People who have their shit together typically don’t jump on every opportunity for racial conflict. The reason we see such extreme racial conflict in the past few days is because we’re faced with a sudden extreme spike in youth unemployment.

I fully understand that a lot of working class white people are upset about mass migration. The thing is, you’re just not going to do jack shit about it, because wealthy white people don’t really care about it, they enjoy having low wages and exotic food. If it really upsets you to live around non-white people and you can’t get over it, get a better job and move to some part of the country where people look like you.

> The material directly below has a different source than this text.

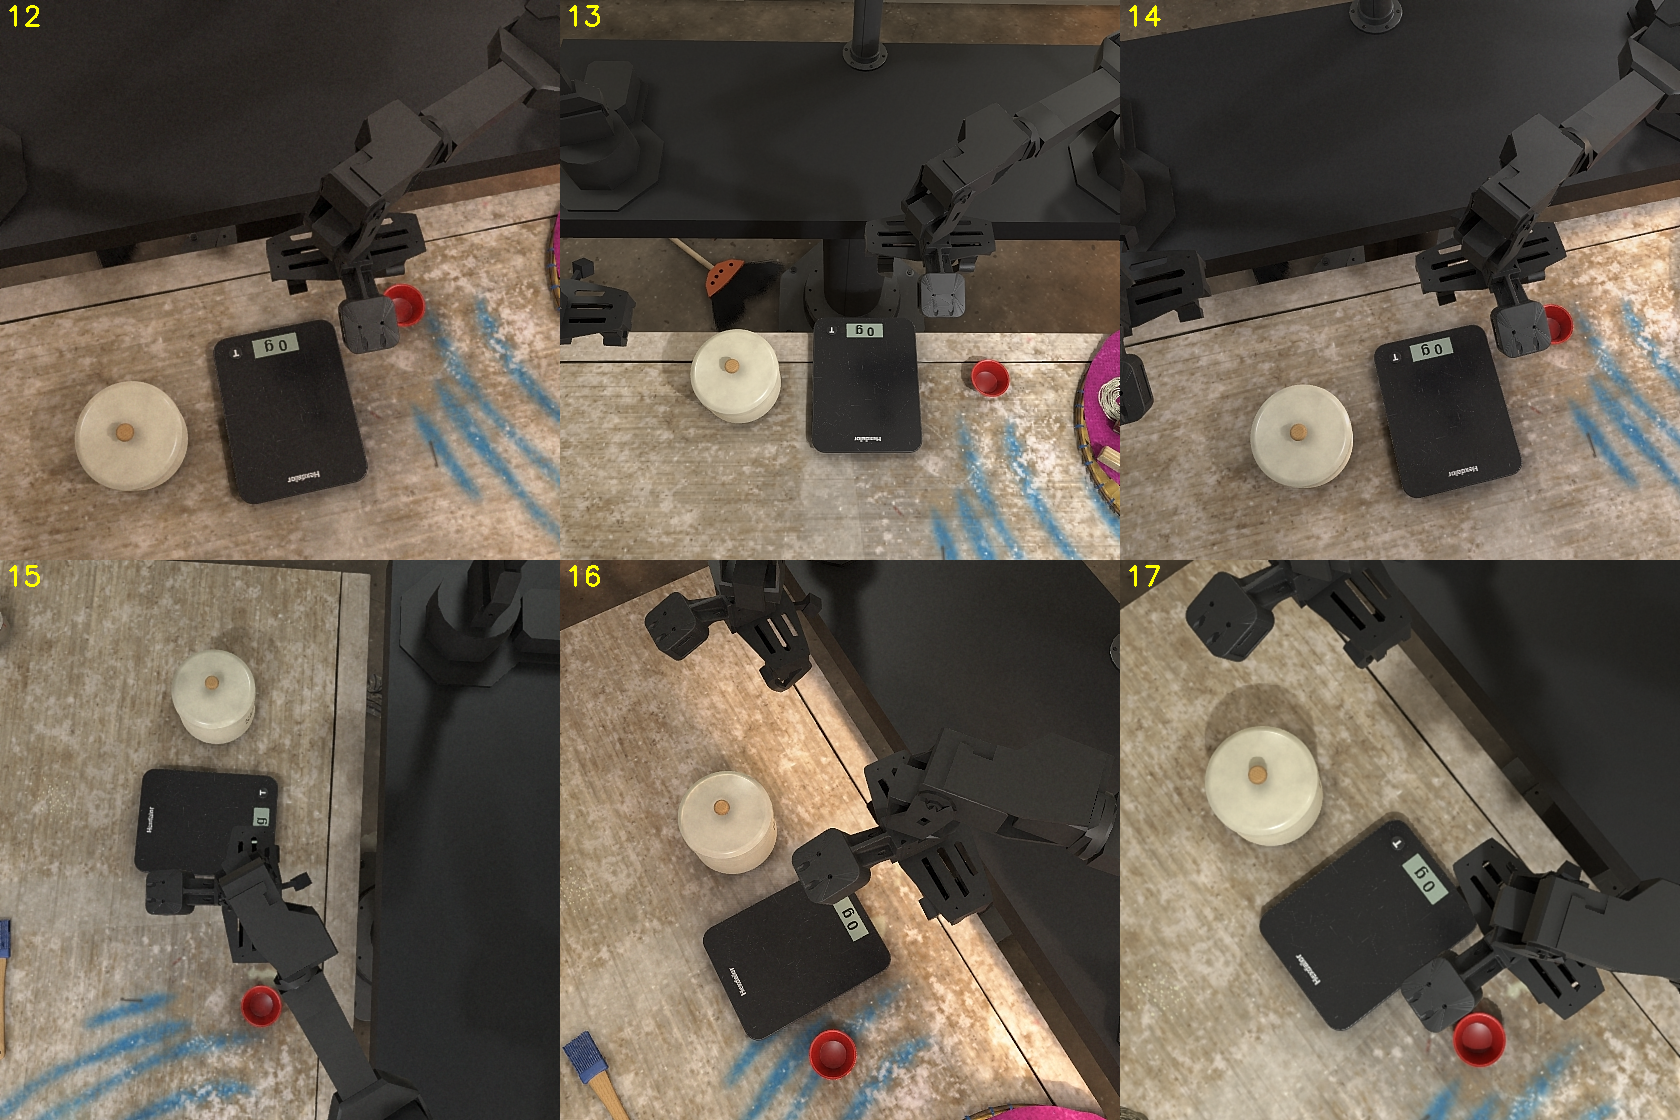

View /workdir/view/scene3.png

Of course, you are all free to ignore my advice. Leftists, go out onto the streets and protest against police brutality. Get rubber bullets shot in your face, inhale pepper spray, spend the remaining years of your life physically mangled and pretend it made a difference. Funfact number two: Six month old babies are racist, so you’re probably not going to eliminate racism anytime soon. Don’t let some scientific studies stop you from feeding police dogs with your thighs though (unless you’re into psychedelics, witch house and/or arthouse movies, in which case you should ask me to play the police dog ma’am).

Rightists, go out onto the streets instead of getting banned on Reddit twenty times per day, say something offensive to a crowd of protesters, see a video of yourself on Reddit, get fired from your job and live off welfare for the remaining years of your life. Knock yourselves out, I have no desire to join your ceremonial suicide.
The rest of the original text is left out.